Kisah Para Sufi: Al-Ghazali, Dari Lorong Keraguan Menuju Samudra Tasawuf
- Pixabay
Membongkar Filsafat Tanpa Membunuh Akal
Dalam Tahafut al-Falasifah (Kerancuan Para Filsuf), Al-Ghazali mengkritik keras para filsuf seperti Ibn Sina dan al-Farabi yang terpengaruh pemikiran Yunani. Ia menolak pandangan metafisis yang dianggap bertentangan dengan akidah Islam, seperti kekekalan alam atau tidak adanya kebangkitan jasmani.

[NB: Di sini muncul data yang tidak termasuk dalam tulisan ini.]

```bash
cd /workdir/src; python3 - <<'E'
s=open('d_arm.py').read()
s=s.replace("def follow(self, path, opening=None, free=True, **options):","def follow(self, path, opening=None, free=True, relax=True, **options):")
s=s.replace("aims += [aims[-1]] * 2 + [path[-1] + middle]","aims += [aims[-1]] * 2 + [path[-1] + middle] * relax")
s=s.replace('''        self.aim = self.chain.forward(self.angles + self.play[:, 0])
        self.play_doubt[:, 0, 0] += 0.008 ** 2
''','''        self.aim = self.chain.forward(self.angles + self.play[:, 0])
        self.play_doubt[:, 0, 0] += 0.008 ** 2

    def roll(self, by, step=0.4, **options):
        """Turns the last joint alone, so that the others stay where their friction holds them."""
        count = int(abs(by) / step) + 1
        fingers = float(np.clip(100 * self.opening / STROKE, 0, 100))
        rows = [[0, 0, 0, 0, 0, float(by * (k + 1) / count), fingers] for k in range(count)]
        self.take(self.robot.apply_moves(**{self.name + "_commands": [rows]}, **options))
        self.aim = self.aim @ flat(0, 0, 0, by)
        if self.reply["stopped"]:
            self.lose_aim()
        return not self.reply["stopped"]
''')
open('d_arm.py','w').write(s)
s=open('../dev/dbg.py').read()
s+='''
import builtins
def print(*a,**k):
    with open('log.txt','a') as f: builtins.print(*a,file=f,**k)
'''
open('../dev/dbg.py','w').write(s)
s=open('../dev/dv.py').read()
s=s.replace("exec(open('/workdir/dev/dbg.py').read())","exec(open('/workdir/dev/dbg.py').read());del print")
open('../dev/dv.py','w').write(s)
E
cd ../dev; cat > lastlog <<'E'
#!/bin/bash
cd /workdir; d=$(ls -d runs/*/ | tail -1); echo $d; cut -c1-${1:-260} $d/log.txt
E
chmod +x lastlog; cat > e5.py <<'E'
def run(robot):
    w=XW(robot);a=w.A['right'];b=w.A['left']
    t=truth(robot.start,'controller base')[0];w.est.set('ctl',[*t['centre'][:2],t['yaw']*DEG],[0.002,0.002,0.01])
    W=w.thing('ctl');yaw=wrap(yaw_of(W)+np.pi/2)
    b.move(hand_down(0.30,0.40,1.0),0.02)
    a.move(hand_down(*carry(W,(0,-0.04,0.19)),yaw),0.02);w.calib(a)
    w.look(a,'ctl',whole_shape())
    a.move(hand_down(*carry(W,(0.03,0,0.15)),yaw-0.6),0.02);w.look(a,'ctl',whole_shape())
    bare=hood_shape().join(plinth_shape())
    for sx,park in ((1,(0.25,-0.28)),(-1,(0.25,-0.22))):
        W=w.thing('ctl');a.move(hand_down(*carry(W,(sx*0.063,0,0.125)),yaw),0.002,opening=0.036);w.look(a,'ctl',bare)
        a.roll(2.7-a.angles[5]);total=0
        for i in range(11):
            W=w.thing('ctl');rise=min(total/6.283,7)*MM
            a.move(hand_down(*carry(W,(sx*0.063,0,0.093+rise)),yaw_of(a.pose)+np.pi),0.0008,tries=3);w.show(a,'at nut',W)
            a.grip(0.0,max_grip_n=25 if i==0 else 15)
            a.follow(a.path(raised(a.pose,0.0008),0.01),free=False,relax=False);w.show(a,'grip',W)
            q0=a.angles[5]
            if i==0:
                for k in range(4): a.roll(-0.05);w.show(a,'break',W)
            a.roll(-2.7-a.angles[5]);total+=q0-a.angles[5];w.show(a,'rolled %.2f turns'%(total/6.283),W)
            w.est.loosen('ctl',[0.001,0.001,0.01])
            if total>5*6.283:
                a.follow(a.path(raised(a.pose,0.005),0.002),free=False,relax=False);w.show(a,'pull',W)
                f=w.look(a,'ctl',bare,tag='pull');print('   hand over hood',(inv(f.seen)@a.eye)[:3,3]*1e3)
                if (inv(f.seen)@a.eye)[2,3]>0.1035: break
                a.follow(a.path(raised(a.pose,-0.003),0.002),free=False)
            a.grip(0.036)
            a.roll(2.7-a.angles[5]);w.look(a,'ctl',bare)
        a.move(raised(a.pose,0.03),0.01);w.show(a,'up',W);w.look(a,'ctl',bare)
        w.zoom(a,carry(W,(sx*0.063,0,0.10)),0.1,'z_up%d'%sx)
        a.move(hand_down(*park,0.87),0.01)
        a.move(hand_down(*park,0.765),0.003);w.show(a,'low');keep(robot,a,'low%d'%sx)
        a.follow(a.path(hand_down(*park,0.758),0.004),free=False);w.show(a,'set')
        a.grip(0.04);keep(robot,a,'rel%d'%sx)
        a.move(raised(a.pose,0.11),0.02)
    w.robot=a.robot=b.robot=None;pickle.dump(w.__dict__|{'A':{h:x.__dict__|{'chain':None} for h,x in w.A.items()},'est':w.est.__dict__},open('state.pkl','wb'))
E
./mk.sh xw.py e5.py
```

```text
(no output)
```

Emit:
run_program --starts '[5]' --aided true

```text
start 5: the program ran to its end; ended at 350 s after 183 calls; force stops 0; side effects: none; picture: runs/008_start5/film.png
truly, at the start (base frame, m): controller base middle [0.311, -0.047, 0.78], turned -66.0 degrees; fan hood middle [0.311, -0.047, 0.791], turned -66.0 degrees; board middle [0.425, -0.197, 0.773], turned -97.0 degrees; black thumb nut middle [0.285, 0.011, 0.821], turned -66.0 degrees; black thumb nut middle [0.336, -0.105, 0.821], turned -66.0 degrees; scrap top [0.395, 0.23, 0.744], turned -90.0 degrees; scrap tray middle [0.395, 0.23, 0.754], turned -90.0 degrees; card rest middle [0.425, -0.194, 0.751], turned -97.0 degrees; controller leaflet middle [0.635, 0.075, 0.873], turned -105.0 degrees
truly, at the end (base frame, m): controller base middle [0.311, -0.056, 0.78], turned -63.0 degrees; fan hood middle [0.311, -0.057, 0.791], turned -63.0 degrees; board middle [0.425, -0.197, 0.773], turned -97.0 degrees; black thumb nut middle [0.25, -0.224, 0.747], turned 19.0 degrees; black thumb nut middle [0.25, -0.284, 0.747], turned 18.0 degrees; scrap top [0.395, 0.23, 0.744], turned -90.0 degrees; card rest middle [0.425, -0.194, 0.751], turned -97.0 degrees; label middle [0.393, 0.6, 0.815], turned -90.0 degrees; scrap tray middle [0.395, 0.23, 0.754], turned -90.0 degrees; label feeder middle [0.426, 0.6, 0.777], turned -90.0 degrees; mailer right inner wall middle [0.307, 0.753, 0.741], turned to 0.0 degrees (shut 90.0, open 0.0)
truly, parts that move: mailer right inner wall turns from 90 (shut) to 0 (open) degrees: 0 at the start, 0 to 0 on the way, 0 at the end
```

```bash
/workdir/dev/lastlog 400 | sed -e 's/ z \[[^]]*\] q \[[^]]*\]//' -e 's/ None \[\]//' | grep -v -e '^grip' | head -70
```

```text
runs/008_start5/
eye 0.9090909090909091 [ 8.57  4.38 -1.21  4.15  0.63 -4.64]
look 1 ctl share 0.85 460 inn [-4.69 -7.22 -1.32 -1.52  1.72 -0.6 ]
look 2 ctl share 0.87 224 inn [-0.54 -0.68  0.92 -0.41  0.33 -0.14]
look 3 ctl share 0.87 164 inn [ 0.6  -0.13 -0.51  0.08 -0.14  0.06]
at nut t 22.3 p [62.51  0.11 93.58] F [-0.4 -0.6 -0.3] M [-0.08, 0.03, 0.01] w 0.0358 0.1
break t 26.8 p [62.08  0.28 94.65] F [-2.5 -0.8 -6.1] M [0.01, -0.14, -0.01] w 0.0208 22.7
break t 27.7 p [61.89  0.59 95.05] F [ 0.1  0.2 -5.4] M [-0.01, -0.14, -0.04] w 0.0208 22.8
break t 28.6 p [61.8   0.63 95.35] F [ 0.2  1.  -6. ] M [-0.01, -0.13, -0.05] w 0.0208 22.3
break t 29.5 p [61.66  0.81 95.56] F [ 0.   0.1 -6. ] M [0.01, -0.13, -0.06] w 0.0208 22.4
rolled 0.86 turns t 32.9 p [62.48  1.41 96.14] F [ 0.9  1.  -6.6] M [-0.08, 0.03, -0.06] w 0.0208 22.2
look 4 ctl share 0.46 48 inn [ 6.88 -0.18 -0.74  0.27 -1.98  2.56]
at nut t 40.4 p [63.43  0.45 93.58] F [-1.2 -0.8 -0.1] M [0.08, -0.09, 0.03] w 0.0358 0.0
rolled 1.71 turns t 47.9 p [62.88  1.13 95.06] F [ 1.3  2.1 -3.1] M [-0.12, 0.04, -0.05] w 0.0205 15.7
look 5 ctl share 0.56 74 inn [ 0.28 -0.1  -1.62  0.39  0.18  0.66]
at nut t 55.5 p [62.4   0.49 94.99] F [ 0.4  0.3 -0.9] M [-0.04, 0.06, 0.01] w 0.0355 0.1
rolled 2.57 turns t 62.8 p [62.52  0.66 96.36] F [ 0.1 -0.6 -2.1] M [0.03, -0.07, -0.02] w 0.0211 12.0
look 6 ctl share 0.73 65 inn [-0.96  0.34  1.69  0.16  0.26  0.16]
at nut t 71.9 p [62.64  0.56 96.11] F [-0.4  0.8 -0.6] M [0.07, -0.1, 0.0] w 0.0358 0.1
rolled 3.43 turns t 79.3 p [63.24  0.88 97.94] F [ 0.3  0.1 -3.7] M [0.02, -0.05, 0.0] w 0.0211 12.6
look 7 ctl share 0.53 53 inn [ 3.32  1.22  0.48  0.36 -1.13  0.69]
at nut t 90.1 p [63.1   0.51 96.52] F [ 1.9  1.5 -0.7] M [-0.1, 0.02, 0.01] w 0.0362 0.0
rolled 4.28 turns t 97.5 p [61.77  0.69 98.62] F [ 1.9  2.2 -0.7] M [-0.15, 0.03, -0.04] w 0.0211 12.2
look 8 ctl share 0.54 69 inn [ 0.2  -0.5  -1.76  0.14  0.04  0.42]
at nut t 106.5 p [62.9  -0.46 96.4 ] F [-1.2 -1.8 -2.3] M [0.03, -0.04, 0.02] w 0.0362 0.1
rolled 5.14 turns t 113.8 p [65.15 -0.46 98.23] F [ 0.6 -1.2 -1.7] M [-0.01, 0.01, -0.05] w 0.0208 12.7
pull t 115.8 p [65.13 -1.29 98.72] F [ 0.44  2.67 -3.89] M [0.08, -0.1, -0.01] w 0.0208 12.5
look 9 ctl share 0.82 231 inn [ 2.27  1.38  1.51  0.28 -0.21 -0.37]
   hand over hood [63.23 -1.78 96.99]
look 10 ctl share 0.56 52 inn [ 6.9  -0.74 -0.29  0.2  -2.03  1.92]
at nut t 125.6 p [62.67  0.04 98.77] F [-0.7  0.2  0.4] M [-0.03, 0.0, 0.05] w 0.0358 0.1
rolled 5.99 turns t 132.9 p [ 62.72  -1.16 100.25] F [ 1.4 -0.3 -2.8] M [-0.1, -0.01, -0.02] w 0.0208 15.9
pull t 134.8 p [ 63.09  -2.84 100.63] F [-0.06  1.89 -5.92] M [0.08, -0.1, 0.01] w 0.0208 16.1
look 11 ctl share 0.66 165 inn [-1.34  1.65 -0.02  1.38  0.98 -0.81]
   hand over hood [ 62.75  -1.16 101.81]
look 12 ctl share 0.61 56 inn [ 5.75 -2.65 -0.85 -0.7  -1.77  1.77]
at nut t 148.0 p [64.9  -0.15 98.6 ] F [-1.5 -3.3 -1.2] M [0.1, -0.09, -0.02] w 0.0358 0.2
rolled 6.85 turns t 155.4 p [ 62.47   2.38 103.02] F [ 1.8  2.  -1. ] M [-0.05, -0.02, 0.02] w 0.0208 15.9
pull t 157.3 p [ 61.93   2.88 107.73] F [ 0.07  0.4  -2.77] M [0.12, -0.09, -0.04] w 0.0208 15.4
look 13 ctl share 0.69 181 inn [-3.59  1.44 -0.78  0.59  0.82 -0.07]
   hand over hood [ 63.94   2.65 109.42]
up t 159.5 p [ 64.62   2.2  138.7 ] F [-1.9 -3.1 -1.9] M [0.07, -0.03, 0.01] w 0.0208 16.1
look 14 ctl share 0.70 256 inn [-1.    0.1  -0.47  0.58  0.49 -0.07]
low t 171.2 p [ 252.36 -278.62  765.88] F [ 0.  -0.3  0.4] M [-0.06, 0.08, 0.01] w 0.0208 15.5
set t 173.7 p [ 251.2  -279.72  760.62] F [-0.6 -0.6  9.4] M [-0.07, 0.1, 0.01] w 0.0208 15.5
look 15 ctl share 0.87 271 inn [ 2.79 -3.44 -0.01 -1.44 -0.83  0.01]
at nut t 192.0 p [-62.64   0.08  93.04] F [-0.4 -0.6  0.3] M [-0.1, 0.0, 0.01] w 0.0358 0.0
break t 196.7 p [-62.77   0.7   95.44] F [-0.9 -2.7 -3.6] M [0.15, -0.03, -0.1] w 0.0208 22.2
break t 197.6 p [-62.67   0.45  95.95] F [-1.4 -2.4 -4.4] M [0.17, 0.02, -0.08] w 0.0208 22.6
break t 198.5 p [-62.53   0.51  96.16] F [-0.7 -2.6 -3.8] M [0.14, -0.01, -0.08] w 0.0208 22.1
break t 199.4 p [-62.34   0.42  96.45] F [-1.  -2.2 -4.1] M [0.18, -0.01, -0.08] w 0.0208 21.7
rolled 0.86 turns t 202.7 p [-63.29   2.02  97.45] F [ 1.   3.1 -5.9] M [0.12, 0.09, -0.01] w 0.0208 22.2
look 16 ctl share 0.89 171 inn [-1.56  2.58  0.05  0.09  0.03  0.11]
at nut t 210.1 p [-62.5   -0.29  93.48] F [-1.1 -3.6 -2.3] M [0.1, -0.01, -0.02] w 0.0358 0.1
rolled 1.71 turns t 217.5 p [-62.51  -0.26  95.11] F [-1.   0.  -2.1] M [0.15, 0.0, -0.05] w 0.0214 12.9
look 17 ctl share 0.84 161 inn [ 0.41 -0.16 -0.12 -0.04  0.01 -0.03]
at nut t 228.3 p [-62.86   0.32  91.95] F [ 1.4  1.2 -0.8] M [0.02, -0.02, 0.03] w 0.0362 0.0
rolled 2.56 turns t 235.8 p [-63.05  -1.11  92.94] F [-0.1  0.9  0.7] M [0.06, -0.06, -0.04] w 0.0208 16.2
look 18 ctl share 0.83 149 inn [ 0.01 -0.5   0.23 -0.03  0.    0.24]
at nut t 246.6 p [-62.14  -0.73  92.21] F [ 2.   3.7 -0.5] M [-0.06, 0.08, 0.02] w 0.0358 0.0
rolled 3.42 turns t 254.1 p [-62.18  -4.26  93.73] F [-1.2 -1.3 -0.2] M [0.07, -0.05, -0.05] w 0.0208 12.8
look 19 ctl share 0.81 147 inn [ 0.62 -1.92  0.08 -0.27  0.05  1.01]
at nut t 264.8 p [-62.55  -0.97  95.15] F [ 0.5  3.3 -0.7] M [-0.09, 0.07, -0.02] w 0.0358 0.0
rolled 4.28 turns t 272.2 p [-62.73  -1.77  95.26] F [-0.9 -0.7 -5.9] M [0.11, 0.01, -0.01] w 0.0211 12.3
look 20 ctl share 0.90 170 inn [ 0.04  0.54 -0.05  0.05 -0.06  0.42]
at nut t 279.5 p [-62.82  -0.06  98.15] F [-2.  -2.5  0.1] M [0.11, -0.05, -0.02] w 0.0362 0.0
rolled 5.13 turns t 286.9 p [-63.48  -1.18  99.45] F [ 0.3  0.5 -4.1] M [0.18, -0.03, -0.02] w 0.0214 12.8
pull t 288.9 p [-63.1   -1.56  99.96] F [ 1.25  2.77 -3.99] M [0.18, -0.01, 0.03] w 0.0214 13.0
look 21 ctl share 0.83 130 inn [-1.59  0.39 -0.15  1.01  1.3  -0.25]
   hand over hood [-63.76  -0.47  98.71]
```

Namun, Al-Ghazali tidak anti-filsafat. Ia justru menggunakan metode filsafat untuk membongkar filsafat itu sendiri. Ia memahami kekuatan dan kelemahan logika, dan menempatkannya pada tempat yang semestinya—sebagai alat bantu, bukan sebagai kompas utama menuju kebenaran.
Jalan Tengah yang Penuh Cahaya
Al-Ghazali telah menunjukkan bahwa Islam bukan sekadar ritual atau doktrin, melainkan perjalanan batin yang mendalam. Ia mengajarkan pentingnya keseimbangan antara akal dan hati, antara syariat dan makrifat, antara dunia dan akhirat.
Ia menghindari ekstremitas. Tidak seperti sebagian sufi yang menafikan syariat, atau sebagian ulama fikih yang mengabaikan dimensi batin, Al-Ghazali merangkul keduanya. Ia adalah manifestasi Islam yang utuh: intelek yang jernih dan ruh yang bersih.